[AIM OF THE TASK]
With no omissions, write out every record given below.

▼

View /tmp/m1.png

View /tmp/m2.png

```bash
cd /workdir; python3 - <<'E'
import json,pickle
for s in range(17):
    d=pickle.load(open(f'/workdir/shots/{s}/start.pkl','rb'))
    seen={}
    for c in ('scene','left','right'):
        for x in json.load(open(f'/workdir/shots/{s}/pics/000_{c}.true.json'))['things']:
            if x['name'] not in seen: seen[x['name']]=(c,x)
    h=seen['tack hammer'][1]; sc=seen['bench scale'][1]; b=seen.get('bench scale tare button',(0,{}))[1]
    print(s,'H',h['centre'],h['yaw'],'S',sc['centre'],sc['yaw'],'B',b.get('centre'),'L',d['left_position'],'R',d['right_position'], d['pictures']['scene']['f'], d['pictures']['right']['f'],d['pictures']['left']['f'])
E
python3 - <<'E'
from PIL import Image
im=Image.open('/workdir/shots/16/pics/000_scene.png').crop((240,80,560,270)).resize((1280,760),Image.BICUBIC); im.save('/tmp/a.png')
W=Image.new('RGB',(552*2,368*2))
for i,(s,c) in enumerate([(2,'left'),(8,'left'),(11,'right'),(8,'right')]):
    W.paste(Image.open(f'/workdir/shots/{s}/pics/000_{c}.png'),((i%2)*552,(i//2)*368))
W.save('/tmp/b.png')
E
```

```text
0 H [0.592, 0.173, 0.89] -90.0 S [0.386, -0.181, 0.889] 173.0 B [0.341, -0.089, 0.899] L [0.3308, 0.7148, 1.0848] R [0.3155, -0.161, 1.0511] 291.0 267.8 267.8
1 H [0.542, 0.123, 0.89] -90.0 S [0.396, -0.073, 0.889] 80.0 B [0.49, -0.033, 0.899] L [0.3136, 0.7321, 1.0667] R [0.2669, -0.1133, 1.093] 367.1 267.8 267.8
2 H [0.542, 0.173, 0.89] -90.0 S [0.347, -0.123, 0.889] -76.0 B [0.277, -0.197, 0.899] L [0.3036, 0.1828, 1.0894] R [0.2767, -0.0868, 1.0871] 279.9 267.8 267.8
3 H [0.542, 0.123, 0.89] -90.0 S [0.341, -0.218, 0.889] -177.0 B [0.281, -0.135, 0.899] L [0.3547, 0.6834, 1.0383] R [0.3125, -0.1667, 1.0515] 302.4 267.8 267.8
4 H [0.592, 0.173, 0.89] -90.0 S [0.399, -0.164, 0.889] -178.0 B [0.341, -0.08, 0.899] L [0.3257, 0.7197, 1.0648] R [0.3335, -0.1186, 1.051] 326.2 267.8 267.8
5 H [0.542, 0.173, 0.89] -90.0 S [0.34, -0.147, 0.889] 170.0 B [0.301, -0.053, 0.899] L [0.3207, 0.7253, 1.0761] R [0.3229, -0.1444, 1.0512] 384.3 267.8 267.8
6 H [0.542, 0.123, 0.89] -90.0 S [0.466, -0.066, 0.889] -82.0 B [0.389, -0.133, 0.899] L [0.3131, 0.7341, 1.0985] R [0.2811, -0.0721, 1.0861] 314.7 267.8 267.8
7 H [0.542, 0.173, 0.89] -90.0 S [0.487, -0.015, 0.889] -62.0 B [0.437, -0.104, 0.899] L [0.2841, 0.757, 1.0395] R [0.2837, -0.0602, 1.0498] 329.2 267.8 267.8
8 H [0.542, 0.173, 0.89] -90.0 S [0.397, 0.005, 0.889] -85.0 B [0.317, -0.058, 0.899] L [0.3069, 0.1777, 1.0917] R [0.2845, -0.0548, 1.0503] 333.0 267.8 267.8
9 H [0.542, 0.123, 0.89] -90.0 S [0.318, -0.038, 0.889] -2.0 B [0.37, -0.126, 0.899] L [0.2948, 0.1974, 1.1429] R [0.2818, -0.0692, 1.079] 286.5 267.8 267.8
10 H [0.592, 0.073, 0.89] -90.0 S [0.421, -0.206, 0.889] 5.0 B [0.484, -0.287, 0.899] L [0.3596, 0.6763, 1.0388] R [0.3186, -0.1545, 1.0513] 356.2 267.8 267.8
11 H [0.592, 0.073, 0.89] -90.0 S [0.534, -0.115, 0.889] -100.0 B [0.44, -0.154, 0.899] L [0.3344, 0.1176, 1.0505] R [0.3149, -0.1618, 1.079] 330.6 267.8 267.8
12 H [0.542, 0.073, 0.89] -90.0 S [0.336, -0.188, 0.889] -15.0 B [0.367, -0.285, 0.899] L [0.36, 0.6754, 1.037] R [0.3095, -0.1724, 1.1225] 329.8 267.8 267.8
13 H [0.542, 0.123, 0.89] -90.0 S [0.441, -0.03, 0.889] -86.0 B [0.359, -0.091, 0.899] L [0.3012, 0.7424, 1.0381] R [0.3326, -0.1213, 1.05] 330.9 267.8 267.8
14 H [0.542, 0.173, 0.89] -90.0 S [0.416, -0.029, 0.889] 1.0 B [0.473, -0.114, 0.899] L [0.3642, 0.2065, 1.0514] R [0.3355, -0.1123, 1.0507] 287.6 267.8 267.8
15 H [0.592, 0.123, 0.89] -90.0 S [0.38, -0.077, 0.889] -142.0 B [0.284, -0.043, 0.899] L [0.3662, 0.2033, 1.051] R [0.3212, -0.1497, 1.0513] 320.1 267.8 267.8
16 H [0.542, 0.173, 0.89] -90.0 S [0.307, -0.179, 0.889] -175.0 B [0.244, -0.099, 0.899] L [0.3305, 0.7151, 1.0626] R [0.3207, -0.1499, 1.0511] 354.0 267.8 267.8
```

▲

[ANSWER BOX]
View /tmp/m1.png

View /tmp/m2.png

```bash
cd /workdir; python3 - <<'E'
import json,pickle
for s in range(17):
    d=pickle.load(open(f'/workdir/shots/{s}/start.pkl','rb'))
    seen={}
    for c in ('scene','left','right'):
        for x in json.load(open(f'/workdir/shots/{s}/pics/000_{c}.true.json'))['things']:
            if x['name'] not in seen: seen[x['name']]=(c,x)
    h=seen['tack hammer'][1]; sc=seen['bench scale'][1]; b=seen.get('bench scale tare button',(0,{}))[1]
    print(s,'H',h['centre'],h['yaw'],'S',sc['centre'],sc['yaw'],'B',b.get('centre'),'L',d['left_position'],'R',d['right_position'], d['pictures']['scene']['f'], d['pictures']['right']['f'],d['pictures']['left']['f'])
E
python3 - <<'E'
from PIL import Image
im=Image.open('/workdir/shots/16/pics/000_scene.png').crop((240,80,560,270)).resize((1280,760),Image.BICUBIC); im.save('/tmp/a.png')
W=Image.new('RGB',(552*2,368*2))
for i,(s,c) in enumerate([(2,'left'),(8,'left'),(11,'right'),(8,'right')]):
    W.paste(Image.open(f'/workdir/shots/{s}/pics/000_{c}.png'),((i%2)*552,(i//2)*368))
W.save('/tmp/b.png')
E
```

```text
0 H [0.592, 0.173, 0.89] -90.0 S [0.386, -0.181, 0.889] 173.0 B [0.341, -0.089, 0.899] L [0.3308, 0.7148, 1.0848] R [0.3155, -0.161, 1.0511] 291.0 267.8 267.8
1 H [0.542, 0.123, 0.89] -90.0 S [0.396, -0.073, 0.889] 80.0 B [0.49, -0.033, 0.899] L [0.3136, 0.7321, 1.0667] R [0.2669, -0.1133, 1.093] 367.1 267.8 267.8
2 H [0.542, 0.173, 0.89] -90.0 S [0.347, -0.123, 0.889] -76.0 B [0.277, -0.197, 0.899] L [0.3036, 0.1828, 1.0894] R [0.2767, -0.0868, 1.0871] 279.9 267.8 267.8
3 H [0.542, 0.123, 0.89] -90.0 S [0.341, -0.218, 0.889] -177.0 B [0.281, -0.135, 0.899] L [0.3547, 0.6834, 1.0383] R [0.3125, -0.1667, 1.0515] 302.4 267.8 267.8
4 H [0.592, 0.173, 0.89] -90.0 S [0.399, -0.164, 0.889] -178.0 B [0.341, -0.08, 0.899] L [0.3257, 0.7197, 1.0648] R [0.3335, -0.1186, 1.051] 326.2 267.8 267.8
5 H [0.542, 0.173, 0.89] -90.0 S [0.34, -0.147, 0.889] 170.0 B [0.301, -0.053, 0.899] L [0.3207, 0.7253, 1.0761] R [0.3229, -0.1444, 1.0512] 384.3 267.8 267.8
6 H [0.542, 0.123, 0.89] -90.0 S [0.466, -0.066, 0.889] -82.0 B [0.389, -0.133, 0.899] L [0.3131, 0.7341, 1.0985] R [0.2811, -0.0721, 1.0861] 314.7 267.8 267.8
7 H [0.542, 0.173, 0.89] -90.0 S [0.487, -0.015, 0.889] -62.0 B [0.437, -0.104, 0.899] L [0.2841, 0.757, 1.0395] R [0.2837, -0.0602, 1.0498] 329.2 267.8 267.8
8 H [0.542, 0.173, 0.89] -90.0 S [0.397, 0.005, 0.889] -85.0 B [0.317, -0.058, 0.899] L [0.3069, 0.1777, 1.0917] R [0.2845, -0.0548, 1.0503] 333.0 267.8 267.8
9 H [0.542, 0.123, 0.89] -90.0 S [0.318, -0.038, 0.889] -2.0 B [0.37, -0.126, 0.899] L [0.2948, 0.1974, 1.1429] R [0.2818, -0.0692, 1.079] 286.5 267.8 267.8
10 H [0.592, 0.073, 0.89] -90.0 S [0.421, -0.206, 0.889] 5.0 B [0.484, -0.287, 0.899] L [0.3596, 0.6763, 1.0388] R [0.3186, -0.1545, 1.0513] 356.2 267.8 267.8
11 H [0.592, 0.073, 0.89] -90.0 S [0.534, -0.115, 0.889] -100.0 B [0.44, -0.154, 0.899] L [0.3344, 0.1176, 1.0505] R [0.3149, -0.1618, 1.079] 330.6 267.8 267.8
12 H [0.542, 0.073, 0.89] -90.0 S [0.336, -0.188, 0.889] -15.0 B [0.367, -0.285, 0.899] L [0.36, 0.6754, 1.037] R [0.3095, -0.1724, 1.1225] 329.8 267.8 267.8
13 H [0.542, 0.123, 0.89] -90.0 S [0.441, -0.03, 0.889] -86.0 B [0.359, -0.091, 0.899] L [0.3012, 0.7424, 1.0381] R [0.3326, -0.1213, 1.05] 330.9 267.8 267.8
14 H [0.542, 0.173, 0.89] -90.0 S [0.416, -0.029, 0.889] 1.0 B [0.473, -0.114, 0.899] L [0.3642, 0.2065, 1.0514] R [0.3355, -0.1123, 1.0507] 287.6 267.8 267.8
15 H [0.592, 0.123, 0.89] -90.0 S [0.38, -0.077, 0.889] -142.0 B [0.284, -0.043, 0.899] L [0.3662, 0.2033, 1.051] R [0.3212, -0.1497, 1.0513] 320.1 267.8 267.8
16 H [0.542, 0.173, 0.89] -90.0 S [0.307, -0.179, 0.889] -175.0 B [0.244, -0.099, 0.899] L [0.3305, 0.7151, 1.0626] R [0.3207, -0.1499, 1.0511] 354.0 267.8 267.8
```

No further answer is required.